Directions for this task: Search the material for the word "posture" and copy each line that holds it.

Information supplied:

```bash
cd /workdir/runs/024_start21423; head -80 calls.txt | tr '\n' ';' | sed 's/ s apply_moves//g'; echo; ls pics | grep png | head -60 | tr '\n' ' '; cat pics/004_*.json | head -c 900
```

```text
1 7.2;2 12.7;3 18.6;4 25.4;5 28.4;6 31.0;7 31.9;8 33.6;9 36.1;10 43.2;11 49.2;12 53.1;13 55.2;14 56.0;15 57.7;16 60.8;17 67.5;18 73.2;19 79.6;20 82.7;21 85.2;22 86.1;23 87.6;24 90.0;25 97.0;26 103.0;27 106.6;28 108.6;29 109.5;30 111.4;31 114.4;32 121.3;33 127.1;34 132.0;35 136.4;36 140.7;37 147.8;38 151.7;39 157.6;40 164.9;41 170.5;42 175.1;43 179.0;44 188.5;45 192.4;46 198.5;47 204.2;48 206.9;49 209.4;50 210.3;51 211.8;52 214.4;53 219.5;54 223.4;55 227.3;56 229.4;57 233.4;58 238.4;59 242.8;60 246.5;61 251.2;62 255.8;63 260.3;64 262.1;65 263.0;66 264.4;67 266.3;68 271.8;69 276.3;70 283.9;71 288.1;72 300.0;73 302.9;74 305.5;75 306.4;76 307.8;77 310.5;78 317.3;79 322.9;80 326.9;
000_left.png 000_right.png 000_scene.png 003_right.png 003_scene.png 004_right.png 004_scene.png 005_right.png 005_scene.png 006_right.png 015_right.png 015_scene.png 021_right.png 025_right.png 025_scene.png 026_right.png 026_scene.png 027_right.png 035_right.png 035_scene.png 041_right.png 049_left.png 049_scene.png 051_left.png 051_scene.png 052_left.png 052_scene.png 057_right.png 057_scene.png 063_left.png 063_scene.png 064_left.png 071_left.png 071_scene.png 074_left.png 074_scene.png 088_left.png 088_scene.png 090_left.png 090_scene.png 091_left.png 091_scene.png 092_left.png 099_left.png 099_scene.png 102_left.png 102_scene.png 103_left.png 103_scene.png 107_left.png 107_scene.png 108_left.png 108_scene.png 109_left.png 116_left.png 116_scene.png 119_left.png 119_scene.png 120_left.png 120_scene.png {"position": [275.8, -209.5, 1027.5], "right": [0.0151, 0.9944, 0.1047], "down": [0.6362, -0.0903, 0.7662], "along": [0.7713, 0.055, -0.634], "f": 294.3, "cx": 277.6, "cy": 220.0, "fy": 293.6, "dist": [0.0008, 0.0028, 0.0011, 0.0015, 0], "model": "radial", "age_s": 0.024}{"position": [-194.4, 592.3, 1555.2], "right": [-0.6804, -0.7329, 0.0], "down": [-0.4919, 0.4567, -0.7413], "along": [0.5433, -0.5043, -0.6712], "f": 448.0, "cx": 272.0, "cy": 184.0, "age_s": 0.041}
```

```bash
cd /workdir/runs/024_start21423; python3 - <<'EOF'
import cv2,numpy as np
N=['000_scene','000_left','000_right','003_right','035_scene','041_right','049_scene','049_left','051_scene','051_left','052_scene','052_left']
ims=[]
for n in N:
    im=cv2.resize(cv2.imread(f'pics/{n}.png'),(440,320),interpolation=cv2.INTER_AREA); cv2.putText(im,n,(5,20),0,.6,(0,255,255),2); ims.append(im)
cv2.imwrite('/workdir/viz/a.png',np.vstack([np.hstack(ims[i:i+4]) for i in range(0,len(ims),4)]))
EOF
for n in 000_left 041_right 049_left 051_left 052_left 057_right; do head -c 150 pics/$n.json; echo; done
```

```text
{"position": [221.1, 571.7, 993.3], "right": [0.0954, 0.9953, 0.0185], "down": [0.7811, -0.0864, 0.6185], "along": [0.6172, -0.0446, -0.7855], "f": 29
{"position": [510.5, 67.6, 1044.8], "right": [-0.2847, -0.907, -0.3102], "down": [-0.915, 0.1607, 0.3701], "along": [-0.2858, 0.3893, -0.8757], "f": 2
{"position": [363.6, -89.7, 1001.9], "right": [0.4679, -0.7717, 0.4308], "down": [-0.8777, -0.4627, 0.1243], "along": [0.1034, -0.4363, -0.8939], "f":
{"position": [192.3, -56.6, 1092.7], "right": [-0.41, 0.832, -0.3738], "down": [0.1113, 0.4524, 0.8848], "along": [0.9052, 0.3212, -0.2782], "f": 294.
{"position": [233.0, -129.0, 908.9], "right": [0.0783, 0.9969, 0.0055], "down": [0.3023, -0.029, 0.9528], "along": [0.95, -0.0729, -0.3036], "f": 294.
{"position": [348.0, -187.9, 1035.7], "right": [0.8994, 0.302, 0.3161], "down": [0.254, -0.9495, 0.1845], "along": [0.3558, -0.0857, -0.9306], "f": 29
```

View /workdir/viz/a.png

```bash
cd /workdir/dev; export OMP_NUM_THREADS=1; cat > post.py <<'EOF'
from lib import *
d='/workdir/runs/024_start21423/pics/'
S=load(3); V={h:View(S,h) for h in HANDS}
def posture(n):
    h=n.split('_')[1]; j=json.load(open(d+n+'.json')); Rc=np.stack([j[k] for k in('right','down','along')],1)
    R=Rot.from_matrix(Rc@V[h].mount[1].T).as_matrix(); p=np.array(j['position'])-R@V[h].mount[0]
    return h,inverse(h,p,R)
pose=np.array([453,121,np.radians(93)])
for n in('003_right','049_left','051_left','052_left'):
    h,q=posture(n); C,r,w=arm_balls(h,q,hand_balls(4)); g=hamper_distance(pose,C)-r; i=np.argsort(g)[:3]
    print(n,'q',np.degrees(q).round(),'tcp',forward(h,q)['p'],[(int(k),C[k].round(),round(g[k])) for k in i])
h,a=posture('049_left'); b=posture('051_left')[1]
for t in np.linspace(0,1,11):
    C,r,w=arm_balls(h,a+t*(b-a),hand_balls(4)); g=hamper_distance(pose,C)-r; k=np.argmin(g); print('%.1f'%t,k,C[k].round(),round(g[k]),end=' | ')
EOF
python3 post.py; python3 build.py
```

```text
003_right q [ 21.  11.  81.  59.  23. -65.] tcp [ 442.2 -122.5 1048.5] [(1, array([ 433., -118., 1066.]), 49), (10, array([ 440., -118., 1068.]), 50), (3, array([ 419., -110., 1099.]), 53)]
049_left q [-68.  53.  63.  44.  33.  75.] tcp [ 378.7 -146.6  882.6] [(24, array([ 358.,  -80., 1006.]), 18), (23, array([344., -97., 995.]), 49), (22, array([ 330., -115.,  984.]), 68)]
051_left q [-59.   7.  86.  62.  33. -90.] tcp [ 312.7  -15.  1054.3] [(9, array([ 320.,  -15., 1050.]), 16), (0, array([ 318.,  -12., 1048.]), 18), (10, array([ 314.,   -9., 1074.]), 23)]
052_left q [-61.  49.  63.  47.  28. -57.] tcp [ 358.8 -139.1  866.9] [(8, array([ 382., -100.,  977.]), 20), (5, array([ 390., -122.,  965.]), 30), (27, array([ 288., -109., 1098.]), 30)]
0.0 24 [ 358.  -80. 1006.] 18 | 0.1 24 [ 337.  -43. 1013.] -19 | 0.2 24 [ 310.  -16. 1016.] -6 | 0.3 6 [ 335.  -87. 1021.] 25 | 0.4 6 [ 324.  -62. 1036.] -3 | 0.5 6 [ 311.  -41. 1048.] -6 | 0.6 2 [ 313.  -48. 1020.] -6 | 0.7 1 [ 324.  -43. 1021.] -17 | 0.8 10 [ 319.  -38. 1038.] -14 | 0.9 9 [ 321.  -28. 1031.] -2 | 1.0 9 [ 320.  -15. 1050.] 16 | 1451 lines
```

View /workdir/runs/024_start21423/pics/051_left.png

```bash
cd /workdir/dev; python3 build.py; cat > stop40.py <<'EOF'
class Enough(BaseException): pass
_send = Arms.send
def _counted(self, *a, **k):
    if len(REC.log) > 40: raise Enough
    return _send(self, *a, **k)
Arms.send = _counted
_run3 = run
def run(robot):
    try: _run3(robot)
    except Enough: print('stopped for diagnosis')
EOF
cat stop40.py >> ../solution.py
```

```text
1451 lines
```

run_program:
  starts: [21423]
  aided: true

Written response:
def posture(n):
    h,q=posture(n); C,r,w=arm_balls(h,q,hand_balls(4)); g=hamper_distance(pose,C)-r; i=np.argsort(g)[:3]
h,a=posture('049_left'); b=posture('051_left')[1]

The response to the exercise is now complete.